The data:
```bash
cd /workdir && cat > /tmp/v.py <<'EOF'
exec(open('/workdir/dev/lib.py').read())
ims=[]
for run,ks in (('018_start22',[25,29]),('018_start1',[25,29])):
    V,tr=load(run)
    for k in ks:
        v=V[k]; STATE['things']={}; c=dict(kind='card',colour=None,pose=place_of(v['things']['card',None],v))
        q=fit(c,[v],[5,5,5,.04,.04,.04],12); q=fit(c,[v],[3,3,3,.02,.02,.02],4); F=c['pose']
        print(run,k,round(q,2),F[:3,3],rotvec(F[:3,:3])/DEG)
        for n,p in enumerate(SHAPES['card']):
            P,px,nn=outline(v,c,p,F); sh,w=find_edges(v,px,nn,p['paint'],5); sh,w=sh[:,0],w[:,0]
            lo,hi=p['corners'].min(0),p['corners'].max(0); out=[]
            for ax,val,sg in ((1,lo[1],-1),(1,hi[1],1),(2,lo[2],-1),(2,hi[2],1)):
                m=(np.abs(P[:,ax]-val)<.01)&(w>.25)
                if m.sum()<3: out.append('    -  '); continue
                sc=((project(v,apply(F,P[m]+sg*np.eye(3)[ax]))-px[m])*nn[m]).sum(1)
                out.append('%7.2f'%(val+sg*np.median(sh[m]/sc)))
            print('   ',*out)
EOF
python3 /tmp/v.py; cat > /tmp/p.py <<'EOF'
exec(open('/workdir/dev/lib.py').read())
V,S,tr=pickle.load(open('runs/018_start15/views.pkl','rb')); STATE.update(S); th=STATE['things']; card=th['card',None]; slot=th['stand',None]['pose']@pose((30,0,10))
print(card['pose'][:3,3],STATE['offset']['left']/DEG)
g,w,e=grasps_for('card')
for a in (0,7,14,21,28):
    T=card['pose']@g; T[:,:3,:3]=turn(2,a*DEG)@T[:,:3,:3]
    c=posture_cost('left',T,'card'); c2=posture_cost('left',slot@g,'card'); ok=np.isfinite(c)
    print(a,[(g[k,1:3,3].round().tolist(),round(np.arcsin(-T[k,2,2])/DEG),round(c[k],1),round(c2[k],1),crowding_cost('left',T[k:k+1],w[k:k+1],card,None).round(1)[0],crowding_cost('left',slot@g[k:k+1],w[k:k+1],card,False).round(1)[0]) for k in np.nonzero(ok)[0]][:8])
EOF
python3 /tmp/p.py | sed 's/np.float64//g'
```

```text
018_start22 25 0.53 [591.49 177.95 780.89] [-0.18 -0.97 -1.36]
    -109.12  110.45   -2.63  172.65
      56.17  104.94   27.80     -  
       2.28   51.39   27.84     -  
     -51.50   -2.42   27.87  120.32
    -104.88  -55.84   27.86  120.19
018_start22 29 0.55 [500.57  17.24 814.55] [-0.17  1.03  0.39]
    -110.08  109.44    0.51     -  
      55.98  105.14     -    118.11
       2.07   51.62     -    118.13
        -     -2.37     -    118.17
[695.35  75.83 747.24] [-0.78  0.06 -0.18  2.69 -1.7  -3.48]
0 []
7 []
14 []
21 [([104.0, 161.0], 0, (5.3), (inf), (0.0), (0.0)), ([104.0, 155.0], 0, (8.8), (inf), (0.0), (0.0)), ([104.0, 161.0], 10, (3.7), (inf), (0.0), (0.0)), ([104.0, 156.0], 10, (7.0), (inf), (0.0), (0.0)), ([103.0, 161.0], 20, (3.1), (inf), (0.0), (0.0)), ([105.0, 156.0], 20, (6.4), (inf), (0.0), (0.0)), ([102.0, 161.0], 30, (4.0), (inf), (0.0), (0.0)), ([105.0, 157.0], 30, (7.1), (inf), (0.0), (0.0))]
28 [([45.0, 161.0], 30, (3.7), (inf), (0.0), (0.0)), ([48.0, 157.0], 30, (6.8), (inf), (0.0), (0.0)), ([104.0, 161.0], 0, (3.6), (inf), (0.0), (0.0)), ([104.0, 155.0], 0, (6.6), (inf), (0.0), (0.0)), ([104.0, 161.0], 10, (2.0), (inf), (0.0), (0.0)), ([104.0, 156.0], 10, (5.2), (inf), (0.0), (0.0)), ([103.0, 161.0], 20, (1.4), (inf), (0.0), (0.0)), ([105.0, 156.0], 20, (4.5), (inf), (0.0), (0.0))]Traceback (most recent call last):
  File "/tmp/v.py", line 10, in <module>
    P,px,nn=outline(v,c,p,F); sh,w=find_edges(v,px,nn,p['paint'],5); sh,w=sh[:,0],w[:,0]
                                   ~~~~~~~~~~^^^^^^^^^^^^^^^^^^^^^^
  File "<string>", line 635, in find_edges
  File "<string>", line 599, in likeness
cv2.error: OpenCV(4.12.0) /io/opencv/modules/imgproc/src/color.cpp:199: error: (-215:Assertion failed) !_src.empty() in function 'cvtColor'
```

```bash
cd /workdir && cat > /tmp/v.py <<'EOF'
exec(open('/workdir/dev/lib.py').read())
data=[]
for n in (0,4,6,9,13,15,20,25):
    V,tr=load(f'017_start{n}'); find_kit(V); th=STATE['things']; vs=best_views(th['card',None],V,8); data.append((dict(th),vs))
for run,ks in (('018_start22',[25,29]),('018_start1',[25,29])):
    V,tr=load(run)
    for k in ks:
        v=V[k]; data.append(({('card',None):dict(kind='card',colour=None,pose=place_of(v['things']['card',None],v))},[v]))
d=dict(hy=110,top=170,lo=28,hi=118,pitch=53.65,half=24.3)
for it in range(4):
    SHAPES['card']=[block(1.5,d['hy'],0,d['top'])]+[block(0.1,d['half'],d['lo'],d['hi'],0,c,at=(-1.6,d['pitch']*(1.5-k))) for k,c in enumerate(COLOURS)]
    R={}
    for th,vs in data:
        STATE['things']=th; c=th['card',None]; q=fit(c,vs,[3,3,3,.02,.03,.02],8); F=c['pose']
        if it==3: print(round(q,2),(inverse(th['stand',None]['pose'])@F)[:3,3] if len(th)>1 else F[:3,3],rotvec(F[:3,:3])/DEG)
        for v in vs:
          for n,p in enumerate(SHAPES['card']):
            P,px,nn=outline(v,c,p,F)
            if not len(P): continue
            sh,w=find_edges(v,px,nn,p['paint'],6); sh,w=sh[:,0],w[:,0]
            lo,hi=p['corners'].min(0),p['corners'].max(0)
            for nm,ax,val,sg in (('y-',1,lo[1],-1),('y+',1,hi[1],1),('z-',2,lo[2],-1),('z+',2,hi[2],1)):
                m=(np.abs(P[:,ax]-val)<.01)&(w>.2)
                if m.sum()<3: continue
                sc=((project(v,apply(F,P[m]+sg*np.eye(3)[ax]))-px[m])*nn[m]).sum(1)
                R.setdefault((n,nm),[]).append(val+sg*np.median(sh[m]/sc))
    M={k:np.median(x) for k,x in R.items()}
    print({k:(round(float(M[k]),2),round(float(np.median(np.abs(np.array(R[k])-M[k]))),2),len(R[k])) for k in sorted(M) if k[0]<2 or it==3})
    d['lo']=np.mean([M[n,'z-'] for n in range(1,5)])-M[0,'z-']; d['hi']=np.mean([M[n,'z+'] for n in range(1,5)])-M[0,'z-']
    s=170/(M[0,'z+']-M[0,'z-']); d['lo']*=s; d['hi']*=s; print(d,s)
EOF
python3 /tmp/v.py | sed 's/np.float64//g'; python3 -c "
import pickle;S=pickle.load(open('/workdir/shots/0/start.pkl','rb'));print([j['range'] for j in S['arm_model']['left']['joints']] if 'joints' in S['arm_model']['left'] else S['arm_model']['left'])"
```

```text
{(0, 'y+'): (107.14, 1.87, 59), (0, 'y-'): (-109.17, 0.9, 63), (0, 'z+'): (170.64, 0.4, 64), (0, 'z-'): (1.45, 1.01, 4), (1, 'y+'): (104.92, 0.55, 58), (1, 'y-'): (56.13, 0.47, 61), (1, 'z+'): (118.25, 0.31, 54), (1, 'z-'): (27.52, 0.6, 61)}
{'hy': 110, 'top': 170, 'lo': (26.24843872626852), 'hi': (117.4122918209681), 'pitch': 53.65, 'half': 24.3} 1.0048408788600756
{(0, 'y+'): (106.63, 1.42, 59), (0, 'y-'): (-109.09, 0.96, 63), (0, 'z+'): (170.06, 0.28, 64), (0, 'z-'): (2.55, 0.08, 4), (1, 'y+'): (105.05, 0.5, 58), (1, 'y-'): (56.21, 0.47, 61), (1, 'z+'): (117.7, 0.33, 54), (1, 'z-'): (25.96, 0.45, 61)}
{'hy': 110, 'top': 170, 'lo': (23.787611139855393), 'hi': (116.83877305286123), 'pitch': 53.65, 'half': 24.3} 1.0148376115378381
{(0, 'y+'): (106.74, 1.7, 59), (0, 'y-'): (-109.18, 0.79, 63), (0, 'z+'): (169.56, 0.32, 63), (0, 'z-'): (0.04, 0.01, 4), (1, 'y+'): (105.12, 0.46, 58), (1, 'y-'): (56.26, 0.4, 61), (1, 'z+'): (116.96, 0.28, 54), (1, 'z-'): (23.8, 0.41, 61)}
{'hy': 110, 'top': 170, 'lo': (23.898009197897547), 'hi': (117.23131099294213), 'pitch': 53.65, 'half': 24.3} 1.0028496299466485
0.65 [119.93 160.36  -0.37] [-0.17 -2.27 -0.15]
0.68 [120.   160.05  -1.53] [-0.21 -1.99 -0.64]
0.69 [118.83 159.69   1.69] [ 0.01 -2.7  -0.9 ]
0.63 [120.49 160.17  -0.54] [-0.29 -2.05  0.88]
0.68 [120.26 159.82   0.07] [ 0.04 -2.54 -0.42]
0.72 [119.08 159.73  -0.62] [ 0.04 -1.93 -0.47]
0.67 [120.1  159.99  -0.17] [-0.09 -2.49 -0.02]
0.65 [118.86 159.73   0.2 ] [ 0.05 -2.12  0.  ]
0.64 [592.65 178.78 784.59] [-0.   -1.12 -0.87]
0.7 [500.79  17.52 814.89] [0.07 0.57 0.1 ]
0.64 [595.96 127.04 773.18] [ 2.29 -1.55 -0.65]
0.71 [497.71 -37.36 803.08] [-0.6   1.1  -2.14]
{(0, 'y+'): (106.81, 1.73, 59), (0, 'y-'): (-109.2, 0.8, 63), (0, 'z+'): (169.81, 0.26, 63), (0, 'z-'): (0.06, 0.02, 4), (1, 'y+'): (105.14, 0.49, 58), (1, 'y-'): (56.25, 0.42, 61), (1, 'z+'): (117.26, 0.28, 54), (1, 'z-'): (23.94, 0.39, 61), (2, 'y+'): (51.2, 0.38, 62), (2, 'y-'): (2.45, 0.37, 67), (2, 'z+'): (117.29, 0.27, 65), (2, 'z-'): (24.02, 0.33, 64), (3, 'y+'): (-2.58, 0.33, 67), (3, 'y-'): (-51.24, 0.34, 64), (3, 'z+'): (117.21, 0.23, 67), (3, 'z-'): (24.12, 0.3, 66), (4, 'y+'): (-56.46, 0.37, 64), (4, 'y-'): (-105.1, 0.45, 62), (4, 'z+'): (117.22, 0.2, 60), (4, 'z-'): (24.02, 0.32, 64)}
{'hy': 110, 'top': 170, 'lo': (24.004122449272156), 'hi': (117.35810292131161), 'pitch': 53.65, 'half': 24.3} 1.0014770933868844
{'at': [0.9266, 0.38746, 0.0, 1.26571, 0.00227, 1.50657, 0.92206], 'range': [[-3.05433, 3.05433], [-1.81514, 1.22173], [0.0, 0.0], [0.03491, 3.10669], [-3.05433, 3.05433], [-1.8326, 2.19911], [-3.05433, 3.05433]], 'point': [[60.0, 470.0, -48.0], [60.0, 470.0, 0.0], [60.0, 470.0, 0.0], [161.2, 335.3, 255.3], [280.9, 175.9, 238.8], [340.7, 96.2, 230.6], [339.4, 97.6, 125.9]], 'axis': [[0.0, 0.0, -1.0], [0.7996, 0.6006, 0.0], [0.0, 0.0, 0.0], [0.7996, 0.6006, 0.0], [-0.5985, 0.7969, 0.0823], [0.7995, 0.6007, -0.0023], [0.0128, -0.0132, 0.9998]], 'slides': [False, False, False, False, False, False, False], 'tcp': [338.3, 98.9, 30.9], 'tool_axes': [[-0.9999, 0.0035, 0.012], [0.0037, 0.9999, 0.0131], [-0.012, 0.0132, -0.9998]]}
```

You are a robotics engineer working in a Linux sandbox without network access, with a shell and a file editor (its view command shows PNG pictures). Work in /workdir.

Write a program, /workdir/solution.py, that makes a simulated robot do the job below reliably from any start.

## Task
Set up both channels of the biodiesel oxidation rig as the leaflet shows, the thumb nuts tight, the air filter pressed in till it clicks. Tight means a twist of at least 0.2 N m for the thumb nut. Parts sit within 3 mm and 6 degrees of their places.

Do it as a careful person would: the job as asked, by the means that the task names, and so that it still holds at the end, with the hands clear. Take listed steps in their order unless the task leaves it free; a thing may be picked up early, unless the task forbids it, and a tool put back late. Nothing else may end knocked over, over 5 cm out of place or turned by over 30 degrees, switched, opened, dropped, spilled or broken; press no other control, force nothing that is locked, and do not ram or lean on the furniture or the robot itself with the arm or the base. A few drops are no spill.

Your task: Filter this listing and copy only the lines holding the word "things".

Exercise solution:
        v=V[k]; STATE['things']={}; c=dict(kind='card',colour=None,pose=place_of(v['things']['card',None],v))
V,S,tr=pickle.load(open('runs/018_start15/views.pkl','rb')); STATE.update(S); th=STATE['things']; card=th['card',None]; slot=th['stand',None]['pose']@pose((30,0,10))
    V,tr=load(f'017_start{n}'); find_kit(V); th=STATE['things']; vs=best_views(th['card',None],V,8); data.append((dict(th),vs))
        v=V[k]; data.append(({('card',None):dict(kind='card',colour=None,pose=place_of(v['things']['card',None],v))},[v]))
        STATE['things']=th; c=th['card',None]; q=fit(c,vs,[3,3,3,.02,.03,.02],8); F=c['pose']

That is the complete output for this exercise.